Moran desejava saber se a estrutura dessas diferentes levas de migrantes alteraria o ritmo do desmatamento. Constatou que, de modo geral, cada frente de colonização produzia dois surtos de desmatamento intercalados por uma queda. Esse padrão se repetiu em diversos períodos analisados. Para explicar o fenômeno, Moran propôs a teoria do ciclo doméstico. Na fase inicial da colonização, os pais desmatam e se dedicam à agricultura para a subsistência da família, formada por vários filhos pequenos. À medida que os filhos crescem, passam a ajudar na agricultura e aumentam a produção e a venda para o mercado, permitindo o acúmulo de capital. Mais tarde, com os filhos adultos, as famílias mudam as culturas para mais perenes e os que se casam passam a querer sua própria lavoura. Esse fenômeno ocorre nas regiões de terras férteis, enquanto nas áreas de solos mais pobres as famílias se dedicam à criação de gado.

Na Amazônia também não se observa outro fenômeno comum em regiões de fronteira, onde as famílias têm sempre muitos filhos para ajudar na lavoura: a elevada taxa de fertilidade. Em duas décadas a fertilidade caiu de 6 filhos por casal para cerca de 2, padrão semelhante ao das outras regiões brasileiras. Moran atribui essa queda à urbanização do país, que, imagina-se, atingirá as regiões de fronteira.

O uso de ferramentas de diferentes áreas do conhecimento permitiu à equipe de Moran ver que os fatores que influenciam o desmatamento na Amazônia são muitos e de diferentes ordens (biofísicos, demográficos e econômicos). “Temos que conectar pelo menos duas ou três áreas que liguem a parte do mundo biofísico com a parte social para poder enfrentar a realidade do meio ambiente de hoje”, disse Moran.

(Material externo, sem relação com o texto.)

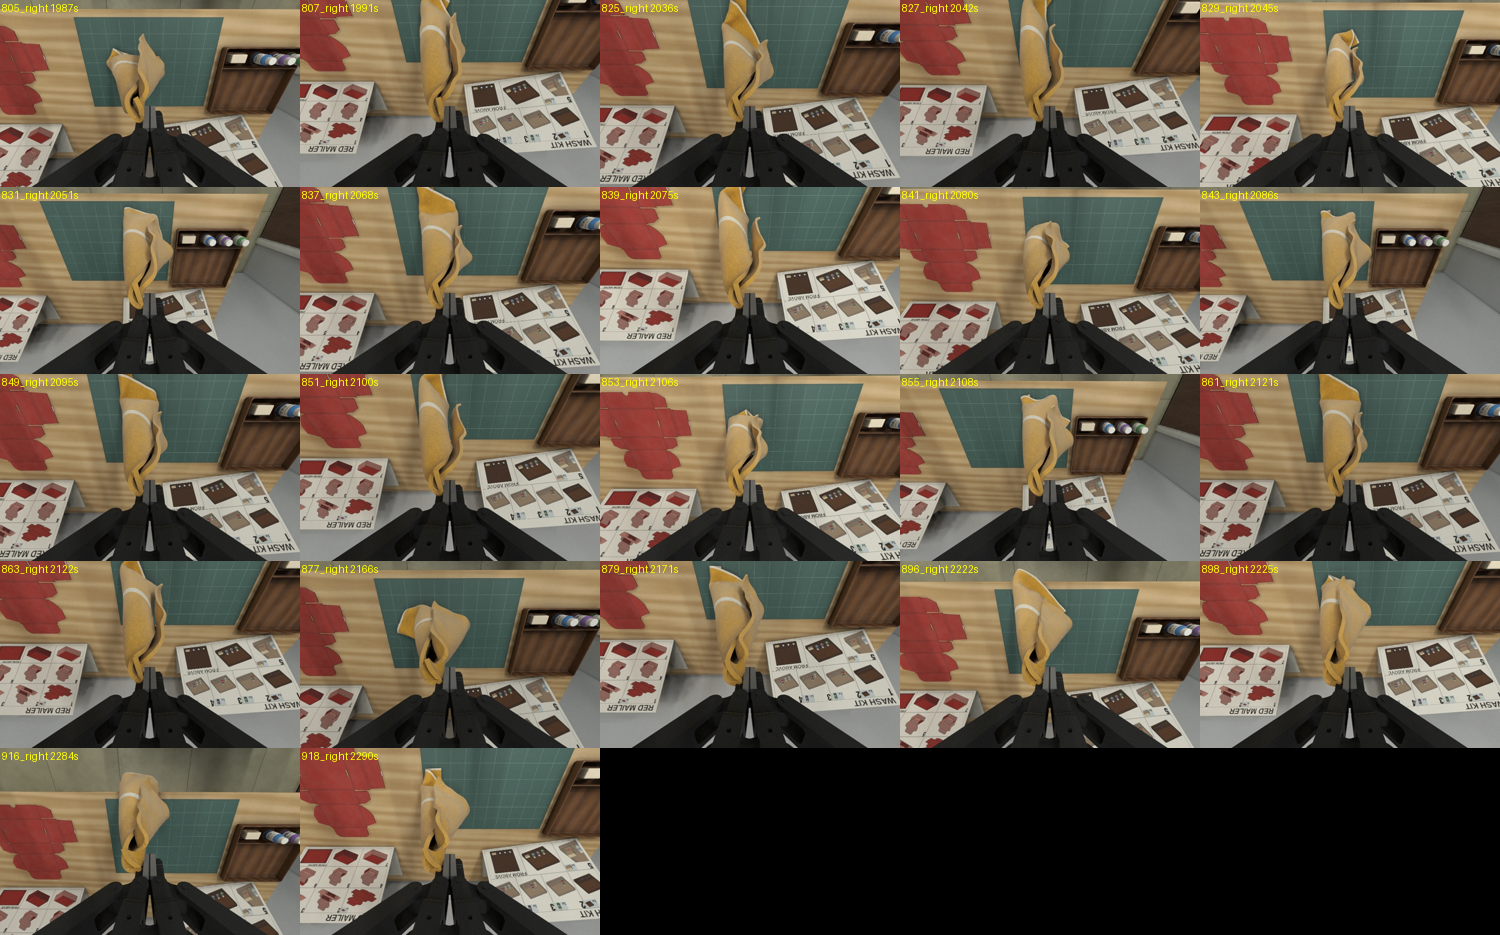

O antropólogo concluiu sua apresentação lembrando uma recomendação que fazia aos membros de sua equipe em Indiana: “Quando você entrar por aquela porta para uma reunião, deixe suas ferramentas e armas, seus métodos e suas teorias lá fora. Depois que definimos a pergunta científica, mandamos procurar a ferramenta mais adequada para respondê-la, sem nos preocupar com quem trouxe a ferramenta”.